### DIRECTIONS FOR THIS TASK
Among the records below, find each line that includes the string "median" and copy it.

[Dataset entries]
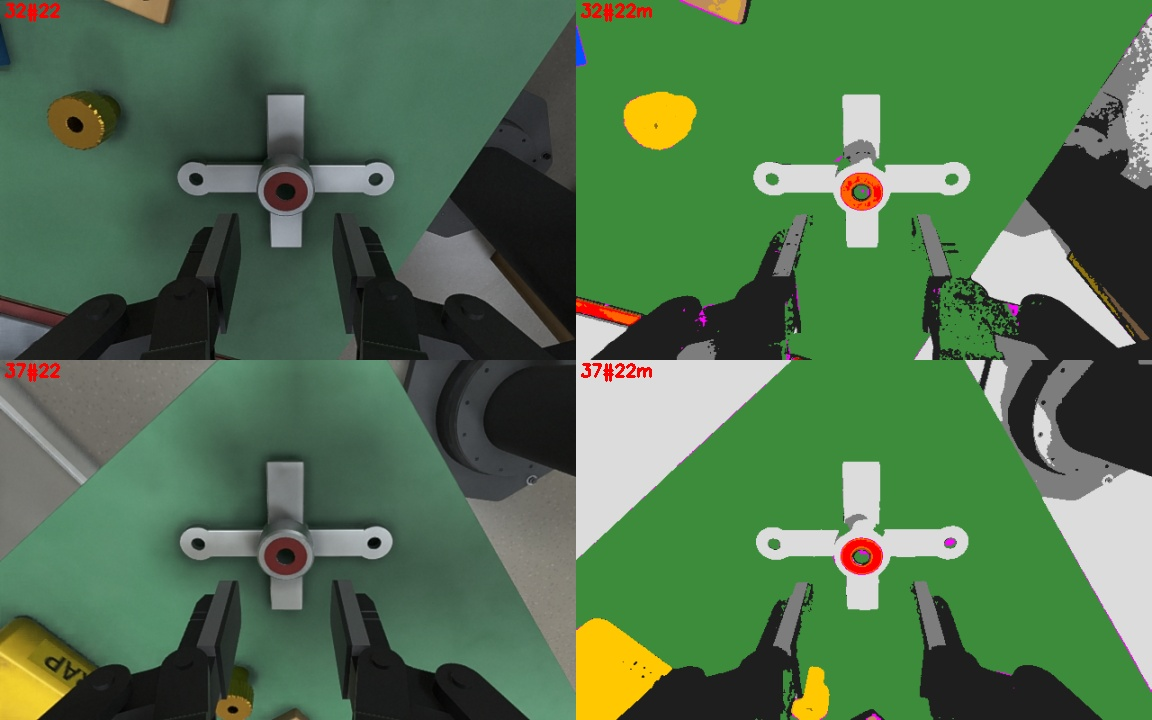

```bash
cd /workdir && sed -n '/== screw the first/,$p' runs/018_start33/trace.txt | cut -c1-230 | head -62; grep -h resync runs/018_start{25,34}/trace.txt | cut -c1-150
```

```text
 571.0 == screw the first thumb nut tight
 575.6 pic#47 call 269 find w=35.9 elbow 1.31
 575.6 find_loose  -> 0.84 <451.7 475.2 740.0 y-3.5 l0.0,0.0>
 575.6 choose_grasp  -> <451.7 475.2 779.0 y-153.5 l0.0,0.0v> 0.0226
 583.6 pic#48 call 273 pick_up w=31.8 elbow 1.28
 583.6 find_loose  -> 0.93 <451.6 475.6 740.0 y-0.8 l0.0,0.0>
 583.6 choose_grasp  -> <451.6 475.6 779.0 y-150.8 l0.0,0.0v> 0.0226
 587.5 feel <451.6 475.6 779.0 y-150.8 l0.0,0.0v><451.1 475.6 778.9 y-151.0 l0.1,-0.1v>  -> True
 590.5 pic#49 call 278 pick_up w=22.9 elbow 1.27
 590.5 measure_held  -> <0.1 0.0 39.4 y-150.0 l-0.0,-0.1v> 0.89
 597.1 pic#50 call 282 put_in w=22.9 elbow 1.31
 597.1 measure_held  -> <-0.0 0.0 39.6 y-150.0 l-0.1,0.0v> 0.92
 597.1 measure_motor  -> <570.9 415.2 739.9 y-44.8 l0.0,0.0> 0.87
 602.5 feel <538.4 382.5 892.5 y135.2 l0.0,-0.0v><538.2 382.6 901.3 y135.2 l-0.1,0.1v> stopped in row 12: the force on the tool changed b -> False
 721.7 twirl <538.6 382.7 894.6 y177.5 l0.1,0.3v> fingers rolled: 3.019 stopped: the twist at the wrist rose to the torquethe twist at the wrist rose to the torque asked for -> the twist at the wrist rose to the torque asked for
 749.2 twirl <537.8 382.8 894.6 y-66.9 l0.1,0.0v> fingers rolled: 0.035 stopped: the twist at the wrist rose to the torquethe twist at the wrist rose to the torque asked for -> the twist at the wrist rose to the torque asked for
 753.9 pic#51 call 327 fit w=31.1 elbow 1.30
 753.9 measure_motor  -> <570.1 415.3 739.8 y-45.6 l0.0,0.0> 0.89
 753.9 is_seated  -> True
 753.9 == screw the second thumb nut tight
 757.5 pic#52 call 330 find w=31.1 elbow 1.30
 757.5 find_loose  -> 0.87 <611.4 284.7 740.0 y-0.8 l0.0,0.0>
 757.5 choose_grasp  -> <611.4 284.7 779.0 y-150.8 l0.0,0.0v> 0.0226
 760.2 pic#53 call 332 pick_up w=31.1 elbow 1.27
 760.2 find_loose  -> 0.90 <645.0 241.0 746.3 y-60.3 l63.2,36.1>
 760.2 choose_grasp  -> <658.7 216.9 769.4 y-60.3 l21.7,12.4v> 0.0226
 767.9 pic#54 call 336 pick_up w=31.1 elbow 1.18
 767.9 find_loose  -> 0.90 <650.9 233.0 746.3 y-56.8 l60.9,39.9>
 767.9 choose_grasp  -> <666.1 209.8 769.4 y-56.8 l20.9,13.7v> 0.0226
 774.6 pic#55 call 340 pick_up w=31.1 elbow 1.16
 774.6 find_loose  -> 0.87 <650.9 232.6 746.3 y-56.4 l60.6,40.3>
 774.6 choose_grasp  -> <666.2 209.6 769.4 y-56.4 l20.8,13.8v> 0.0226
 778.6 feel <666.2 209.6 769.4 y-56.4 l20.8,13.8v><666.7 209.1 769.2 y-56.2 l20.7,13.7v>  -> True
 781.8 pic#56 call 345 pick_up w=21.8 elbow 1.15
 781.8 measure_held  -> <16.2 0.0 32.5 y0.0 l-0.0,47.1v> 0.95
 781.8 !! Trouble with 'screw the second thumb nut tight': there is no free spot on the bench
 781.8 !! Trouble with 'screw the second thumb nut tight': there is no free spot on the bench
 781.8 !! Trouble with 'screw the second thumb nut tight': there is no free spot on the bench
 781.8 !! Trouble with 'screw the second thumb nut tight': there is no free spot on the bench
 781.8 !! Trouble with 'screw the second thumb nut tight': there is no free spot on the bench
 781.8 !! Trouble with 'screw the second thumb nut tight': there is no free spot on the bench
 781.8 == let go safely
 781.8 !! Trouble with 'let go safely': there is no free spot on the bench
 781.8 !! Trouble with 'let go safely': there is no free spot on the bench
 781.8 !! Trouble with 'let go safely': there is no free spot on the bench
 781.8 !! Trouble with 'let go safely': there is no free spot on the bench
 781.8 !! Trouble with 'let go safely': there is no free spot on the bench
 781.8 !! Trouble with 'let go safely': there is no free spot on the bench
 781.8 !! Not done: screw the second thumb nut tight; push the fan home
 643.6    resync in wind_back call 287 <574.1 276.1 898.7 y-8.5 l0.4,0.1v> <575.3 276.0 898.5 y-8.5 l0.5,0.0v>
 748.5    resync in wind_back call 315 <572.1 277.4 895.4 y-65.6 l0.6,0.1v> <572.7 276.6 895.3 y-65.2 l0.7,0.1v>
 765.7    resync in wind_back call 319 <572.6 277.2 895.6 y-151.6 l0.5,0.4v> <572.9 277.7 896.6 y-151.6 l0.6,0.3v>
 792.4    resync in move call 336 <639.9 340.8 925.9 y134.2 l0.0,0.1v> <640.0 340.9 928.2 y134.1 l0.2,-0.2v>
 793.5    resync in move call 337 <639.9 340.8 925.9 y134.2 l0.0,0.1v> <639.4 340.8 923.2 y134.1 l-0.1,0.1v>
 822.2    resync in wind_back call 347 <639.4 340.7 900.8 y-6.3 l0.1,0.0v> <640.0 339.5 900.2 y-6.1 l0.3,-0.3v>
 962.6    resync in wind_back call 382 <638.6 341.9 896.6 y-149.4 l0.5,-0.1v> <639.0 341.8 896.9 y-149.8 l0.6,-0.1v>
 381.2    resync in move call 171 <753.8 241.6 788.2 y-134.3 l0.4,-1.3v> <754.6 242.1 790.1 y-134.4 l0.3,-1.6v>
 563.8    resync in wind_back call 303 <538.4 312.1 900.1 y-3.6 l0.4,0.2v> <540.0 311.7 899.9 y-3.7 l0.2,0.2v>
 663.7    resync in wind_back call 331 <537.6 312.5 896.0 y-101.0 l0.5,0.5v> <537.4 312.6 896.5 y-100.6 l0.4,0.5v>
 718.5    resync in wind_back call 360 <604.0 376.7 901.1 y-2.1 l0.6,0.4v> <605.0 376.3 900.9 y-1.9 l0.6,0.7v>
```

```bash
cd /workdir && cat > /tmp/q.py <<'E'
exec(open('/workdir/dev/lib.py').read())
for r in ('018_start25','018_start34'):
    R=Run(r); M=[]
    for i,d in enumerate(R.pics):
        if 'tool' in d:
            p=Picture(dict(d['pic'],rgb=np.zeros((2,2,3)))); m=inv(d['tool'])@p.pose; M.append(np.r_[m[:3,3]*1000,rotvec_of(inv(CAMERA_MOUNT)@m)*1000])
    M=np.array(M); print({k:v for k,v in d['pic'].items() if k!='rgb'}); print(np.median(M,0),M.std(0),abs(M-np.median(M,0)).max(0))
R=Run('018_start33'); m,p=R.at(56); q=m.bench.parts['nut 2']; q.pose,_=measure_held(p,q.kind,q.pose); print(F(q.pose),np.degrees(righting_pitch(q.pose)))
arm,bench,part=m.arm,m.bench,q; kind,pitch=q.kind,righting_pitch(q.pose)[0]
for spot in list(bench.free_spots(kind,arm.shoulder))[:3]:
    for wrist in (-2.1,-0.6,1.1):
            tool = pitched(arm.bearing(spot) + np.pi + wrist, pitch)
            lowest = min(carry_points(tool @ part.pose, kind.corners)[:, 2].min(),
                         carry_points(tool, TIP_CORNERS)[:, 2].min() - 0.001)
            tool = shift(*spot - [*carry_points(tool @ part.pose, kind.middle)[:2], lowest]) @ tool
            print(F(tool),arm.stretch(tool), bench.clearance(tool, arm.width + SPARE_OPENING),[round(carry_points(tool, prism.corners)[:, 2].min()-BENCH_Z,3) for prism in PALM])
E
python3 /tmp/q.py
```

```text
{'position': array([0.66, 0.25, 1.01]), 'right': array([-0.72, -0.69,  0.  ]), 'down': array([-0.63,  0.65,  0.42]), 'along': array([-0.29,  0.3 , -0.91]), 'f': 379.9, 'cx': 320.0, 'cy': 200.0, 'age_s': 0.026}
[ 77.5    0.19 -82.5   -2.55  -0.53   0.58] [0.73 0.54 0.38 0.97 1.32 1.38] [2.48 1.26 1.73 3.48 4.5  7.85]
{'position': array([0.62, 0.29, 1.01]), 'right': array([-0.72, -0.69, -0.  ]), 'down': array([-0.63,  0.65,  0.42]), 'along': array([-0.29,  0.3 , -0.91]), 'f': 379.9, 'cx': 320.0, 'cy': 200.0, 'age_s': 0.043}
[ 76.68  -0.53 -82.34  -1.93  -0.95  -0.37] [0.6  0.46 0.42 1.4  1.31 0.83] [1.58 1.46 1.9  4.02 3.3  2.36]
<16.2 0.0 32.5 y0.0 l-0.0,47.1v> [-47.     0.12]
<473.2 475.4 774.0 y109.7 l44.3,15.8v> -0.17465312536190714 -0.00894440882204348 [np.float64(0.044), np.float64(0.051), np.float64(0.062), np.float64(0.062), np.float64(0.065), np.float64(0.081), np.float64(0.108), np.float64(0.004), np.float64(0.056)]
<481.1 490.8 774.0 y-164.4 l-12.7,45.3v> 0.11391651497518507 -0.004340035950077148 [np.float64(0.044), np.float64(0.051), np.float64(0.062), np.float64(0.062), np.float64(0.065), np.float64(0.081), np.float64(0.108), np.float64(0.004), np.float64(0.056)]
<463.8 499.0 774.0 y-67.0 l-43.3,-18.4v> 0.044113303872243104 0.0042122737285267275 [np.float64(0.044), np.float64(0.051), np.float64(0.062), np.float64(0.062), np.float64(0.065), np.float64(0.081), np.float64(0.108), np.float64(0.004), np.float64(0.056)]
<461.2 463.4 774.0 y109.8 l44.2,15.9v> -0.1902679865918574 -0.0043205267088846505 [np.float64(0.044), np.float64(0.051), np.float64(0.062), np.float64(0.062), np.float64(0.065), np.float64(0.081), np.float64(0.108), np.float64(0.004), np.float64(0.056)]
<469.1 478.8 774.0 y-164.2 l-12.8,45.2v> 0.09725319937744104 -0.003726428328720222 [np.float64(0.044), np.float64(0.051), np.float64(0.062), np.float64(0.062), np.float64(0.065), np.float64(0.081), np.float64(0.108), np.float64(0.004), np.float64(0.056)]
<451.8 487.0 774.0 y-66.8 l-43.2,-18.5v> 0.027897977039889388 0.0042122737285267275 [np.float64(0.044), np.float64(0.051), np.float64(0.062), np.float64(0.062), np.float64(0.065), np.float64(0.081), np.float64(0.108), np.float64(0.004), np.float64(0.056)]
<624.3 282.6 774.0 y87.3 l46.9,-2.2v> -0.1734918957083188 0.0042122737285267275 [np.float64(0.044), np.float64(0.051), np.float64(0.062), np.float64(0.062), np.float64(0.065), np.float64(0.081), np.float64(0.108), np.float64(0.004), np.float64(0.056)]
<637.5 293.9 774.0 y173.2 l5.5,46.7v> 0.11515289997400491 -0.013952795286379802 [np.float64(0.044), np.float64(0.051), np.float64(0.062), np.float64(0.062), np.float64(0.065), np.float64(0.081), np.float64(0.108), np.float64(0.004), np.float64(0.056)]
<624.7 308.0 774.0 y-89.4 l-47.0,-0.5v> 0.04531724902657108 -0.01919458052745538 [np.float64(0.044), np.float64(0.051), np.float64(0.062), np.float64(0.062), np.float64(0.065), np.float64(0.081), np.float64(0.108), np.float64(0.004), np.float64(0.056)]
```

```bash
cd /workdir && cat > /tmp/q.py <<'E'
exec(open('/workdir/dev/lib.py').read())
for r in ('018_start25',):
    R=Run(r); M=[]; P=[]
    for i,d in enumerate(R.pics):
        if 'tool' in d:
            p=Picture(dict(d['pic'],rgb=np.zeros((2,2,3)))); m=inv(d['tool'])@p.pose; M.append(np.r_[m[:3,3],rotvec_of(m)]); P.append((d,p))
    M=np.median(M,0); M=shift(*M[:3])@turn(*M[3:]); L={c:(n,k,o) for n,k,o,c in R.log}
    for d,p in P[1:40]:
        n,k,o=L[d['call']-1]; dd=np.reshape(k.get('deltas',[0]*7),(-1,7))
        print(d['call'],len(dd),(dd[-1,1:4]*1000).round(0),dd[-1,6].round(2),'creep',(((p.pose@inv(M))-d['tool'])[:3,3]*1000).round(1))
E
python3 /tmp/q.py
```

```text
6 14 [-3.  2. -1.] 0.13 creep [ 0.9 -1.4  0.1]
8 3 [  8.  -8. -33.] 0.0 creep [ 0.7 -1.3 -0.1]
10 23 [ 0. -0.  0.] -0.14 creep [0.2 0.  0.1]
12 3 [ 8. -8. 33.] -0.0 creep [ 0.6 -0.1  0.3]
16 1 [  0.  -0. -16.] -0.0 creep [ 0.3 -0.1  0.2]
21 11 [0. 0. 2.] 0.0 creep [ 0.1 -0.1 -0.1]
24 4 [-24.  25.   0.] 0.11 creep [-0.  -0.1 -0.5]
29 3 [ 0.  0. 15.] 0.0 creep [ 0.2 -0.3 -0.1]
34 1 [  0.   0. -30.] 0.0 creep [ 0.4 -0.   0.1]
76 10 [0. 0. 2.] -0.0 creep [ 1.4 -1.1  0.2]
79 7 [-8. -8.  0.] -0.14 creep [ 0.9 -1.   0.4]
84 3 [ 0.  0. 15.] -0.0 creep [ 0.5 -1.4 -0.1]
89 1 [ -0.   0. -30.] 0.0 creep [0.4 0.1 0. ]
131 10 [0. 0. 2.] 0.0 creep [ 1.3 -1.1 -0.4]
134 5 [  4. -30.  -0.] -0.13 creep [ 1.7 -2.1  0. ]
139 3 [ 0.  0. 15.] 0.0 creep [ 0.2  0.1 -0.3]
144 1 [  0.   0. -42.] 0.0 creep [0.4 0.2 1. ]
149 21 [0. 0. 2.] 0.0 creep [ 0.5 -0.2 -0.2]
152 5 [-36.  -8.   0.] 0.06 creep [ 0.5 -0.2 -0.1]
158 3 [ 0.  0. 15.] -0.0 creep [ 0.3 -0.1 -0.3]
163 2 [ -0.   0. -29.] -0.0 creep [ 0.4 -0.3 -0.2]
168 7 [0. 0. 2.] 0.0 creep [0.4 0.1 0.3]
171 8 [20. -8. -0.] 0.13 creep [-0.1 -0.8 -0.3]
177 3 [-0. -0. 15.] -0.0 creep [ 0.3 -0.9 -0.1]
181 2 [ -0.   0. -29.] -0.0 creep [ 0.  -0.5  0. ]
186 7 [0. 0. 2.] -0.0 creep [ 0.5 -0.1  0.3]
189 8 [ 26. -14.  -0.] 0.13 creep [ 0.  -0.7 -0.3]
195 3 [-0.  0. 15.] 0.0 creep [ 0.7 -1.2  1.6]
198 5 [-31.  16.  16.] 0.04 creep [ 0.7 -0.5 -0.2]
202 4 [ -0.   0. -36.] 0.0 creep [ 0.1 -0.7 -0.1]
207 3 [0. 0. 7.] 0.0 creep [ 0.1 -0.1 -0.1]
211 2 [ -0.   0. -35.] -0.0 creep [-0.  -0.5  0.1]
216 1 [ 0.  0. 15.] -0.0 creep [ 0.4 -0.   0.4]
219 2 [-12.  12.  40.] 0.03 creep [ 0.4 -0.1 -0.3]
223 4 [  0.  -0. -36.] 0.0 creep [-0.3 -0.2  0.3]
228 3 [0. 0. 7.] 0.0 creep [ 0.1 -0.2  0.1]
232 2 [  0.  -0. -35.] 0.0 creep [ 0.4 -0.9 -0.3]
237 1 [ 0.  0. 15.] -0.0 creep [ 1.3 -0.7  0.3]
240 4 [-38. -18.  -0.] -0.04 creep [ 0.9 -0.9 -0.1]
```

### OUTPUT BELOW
    M=np.array(M); print({k:v for k,v in d['pic'].items() if k!='rgb'}); print(np.median(M,0),M.std(0),abs(M-np.median(M,0)).max(0))
    M=np.median(M,0); M=shift(*M[:3])@turn(*M[3:]); L={c:(n,k,o) for n,k,o,c in R.log}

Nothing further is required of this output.